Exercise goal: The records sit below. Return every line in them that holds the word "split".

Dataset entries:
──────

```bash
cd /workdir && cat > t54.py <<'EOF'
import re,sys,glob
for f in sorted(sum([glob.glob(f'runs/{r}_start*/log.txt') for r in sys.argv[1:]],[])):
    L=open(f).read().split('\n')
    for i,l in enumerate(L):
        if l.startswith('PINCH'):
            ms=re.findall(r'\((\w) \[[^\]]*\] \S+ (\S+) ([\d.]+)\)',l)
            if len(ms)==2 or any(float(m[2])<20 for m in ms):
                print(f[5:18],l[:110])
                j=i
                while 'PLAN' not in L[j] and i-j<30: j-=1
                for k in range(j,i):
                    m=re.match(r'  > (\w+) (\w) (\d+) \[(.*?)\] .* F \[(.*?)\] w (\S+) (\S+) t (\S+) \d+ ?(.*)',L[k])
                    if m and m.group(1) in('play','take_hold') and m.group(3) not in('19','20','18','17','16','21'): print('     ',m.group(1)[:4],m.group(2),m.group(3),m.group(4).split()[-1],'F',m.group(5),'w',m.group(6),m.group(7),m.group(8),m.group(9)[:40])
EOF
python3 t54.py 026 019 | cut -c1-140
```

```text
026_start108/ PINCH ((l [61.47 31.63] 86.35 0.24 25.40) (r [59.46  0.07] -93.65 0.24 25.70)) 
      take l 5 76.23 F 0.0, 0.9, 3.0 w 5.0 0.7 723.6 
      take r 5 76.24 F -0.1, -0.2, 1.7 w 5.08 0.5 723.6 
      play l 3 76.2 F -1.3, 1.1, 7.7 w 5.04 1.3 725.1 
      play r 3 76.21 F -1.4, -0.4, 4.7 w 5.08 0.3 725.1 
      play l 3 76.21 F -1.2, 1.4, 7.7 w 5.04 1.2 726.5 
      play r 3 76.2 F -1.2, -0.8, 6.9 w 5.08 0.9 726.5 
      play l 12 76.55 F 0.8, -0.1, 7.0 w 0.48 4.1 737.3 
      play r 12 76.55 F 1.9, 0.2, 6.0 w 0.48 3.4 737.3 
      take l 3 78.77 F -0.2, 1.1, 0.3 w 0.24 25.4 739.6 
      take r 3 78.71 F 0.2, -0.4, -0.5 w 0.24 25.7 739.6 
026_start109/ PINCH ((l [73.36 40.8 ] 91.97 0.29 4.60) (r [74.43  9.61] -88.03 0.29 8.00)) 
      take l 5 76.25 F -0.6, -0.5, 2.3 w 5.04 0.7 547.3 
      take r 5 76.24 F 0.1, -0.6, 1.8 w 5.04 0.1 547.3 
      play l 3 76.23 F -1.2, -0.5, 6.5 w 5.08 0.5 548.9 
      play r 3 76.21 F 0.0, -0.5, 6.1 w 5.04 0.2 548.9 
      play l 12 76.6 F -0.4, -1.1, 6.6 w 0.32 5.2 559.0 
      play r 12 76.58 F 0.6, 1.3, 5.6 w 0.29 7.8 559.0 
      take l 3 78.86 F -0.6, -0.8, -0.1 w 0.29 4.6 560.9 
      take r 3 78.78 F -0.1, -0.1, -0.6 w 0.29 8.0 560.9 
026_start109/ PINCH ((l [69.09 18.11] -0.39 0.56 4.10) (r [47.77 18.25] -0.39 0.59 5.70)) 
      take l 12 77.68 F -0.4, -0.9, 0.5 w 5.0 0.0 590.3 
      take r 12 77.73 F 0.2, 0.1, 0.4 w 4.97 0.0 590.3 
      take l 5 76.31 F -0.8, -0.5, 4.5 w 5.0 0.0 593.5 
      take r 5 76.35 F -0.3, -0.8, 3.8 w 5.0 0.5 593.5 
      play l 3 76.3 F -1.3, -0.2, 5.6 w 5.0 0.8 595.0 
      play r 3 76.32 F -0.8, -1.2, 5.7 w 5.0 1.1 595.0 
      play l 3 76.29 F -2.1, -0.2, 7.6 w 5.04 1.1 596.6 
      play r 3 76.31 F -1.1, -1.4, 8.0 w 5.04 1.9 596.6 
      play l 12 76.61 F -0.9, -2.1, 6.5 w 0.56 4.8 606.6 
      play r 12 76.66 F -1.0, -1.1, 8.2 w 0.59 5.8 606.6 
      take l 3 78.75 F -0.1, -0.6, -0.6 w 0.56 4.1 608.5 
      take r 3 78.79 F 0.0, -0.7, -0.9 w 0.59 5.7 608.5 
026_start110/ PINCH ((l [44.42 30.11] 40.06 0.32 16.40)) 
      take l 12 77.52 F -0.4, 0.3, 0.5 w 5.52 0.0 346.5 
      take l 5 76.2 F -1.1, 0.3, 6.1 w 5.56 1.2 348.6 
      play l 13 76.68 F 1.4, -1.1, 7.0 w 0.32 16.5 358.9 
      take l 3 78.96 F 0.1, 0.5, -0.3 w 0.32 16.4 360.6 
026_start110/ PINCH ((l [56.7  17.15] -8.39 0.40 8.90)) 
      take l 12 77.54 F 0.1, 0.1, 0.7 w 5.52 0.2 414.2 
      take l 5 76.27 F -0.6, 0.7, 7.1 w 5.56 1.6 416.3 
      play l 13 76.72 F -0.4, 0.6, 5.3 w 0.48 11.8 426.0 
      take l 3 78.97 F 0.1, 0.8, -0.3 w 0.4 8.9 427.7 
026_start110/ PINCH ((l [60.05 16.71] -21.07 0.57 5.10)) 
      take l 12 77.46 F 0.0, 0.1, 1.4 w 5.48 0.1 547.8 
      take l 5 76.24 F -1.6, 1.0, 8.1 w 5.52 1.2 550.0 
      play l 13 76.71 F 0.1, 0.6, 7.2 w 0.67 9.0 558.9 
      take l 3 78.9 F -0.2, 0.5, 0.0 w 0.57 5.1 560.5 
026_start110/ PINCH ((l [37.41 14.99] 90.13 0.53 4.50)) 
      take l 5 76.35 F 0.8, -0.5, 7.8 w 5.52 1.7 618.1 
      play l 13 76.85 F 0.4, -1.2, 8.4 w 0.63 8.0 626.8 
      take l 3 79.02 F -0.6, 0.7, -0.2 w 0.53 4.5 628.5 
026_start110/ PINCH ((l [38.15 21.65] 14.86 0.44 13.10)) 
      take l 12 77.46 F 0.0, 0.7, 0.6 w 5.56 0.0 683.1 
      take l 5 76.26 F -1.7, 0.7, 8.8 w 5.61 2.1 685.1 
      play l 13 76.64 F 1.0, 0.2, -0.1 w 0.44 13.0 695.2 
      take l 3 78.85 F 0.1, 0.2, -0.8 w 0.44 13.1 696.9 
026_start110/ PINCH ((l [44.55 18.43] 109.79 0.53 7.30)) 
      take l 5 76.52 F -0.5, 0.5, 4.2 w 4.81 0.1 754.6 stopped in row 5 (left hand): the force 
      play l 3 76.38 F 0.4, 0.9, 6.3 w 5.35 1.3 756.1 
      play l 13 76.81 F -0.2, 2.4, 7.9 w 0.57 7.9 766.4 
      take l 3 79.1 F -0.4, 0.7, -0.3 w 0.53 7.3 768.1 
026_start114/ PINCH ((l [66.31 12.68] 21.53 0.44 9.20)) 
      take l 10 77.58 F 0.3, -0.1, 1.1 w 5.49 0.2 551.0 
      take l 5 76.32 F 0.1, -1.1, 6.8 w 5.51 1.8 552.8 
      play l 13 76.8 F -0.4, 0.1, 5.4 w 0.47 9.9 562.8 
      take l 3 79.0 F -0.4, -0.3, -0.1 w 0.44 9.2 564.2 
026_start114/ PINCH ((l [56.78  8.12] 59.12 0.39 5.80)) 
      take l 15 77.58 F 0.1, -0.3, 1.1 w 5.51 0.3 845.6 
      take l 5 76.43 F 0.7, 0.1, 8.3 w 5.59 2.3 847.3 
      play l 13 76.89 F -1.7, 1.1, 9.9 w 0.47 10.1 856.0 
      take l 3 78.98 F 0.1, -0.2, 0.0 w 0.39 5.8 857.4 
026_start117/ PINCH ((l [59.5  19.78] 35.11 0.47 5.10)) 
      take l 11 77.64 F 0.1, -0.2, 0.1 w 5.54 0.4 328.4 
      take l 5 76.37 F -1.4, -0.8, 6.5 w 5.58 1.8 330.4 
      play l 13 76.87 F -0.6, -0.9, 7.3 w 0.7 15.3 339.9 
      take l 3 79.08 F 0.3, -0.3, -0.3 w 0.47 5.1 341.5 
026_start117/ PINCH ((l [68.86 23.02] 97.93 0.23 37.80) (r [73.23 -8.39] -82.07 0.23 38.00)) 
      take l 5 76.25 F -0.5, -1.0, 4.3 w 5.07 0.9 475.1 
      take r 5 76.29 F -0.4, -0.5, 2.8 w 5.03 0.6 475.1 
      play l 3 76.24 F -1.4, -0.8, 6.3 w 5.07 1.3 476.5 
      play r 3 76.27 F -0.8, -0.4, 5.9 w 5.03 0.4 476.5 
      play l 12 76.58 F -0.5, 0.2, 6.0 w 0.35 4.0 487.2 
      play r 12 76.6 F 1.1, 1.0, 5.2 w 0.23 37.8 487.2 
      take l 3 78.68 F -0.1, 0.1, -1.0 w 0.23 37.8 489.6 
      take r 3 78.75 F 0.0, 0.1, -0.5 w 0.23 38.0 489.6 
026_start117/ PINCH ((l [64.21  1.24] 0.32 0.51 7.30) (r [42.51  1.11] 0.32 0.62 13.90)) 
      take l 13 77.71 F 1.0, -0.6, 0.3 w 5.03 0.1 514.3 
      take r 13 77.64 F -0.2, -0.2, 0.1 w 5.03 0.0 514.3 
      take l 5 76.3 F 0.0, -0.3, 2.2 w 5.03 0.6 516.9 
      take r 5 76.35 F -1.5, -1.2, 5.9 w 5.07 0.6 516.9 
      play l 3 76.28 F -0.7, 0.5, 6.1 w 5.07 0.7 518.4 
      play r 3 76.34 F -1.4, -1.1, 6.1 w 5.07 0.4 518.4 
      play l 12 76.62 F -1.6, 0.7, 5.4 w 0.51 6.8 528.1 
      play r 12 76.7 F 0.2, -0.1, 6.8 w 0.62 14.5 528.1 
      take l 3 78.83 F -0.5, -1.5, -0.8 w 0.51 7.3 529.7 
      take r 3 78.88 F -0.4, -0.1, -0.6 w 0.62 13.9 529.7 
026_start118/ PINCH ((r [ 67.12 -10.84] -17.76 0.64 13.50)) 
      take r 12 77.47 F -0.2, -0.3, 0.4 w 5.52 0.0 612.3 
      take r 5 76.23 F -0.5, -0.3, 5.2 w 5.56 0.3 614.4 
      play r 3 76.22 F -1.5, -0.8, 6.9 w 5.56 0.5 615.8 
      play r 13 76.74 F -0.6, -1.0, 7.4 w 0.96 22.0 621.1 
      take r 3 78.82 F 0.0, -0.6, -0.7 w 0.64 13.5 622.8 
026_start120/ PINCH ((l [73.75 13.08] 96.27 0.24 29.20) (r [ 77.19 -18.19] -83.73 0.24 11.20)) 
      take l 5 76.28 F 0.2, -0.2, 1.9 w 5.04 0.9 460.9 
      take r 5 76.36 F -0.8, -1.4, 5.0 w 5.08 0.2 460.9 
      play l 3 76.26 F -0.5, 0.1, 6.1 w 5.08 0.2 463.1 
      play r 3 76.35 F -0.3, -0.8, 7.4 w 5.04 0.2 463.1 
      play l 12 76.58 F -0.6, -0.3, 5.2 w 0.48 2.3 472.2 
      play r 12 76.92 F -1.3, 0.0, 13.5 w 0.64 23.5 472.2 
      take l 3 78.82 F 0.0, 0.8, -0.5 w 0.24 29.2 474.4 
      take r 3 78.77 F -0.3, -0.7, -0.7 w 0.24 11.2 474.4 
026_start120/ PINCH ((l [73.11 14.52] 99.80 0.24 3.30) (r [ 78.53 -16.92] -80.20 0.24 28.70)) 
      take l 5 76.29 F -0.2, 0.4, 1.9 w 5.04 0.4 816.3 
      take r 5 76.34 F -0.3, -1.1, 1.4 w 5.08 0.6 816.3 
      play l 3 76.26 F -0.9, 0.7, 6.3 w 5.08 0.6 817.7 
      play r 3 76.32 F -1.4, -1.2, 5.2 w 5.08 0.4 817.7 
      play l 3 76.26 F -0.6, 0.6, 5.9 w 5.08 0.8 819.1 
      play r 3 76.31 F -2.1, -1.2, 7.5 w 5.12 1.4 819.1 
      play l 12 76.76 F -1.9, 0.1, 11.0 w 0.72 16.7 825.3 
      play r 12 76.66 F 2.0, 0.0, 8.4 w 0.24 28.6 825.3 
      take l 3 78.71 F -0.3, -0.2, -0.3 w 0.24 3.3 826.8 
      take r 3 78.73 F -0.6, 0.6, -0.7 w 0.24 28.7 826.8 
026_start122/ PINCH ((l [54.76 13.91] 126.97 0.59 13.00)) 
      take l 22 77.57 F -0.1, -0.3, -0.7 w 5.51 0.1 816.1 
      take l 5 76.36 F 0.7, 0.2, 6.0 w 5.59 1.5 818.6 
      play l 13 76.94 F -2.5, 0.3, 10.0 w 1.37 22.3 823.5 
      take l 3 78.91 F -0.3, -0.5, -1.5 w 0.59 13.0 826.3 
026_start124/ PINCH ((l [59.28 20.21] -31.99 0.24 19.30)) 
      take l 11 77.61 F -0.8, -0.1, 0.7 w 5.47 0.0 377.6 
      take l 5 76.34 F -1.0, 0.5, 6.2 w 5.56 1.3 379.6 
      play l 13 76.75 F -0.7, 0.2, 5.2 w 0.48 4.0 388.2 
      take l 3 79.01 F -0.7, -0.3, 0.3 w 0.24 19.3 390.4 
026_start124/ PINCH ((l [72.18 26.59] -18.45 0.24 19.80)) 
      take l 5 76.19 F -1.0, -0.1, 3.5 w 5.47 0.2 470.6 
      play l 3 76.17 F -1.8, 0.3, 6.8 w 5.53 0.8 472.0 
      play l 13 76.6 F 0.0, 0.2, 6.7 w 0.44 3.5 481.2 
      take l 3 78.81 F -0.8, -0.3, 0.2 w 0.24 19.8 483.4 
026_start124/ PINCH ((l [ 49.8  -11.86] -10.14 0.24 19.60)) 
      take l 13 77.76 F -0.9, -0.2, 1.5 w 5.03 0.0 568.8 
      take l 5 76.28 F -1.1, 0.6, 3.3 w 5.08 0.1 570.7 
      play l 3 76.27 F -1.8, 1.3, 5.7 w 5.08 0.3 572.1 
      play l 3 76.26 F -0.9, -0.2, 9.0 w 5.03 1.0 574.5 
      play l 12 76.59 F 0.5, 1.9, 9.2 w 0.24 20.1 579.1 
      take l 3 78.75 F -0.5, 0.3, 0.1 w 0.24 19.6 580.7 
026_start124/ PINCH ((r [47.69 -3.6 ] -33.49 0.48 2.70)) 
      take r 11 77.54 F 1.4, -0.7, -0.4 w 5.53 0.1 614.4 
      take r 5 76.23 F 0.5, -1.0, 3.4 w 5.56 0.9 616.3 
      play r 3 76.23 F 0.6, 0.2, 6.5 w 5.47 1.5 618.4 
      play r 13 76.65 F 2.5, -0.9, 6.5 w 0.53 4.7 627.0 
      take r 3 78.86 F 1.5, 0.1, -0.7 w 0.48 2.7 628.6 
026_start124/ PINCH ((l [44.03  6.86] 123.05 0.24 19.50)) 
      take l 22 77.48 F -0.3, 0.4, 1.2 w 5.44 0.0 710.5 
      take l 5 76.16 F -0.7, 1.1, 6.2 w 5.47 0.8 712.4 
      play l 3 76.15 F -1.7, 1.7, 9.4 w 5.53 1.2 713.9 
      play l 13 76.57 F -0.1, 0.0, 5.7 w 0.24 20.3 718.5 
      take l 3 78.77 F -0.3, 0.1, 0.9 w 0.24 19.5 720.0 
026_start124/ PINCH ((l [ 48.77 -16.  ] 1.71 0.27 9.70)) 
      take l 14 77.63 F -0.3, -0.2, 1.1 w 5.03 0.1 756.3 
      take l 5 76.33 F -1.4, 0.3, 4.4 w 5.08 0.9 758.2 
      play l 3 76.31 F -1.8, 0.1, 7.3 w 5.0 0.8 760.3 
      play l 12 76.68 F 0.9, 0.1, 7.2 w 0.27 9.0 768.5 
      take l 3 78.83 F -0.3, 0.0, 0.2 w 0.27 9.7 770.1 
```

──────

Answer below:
    L=open(f).read().split('\n')
                    if m and m.group(1) in('play','take_hold') and m.group(3) not in('19','20','18','17','16','21'): print('     ',m.group(1)[:4],m.group(2),m.group(3),m.group(4).split()[-1],'F',m.group(5),'w',m.group(6),m.group(7),m.group(8),m.group(9)[:40])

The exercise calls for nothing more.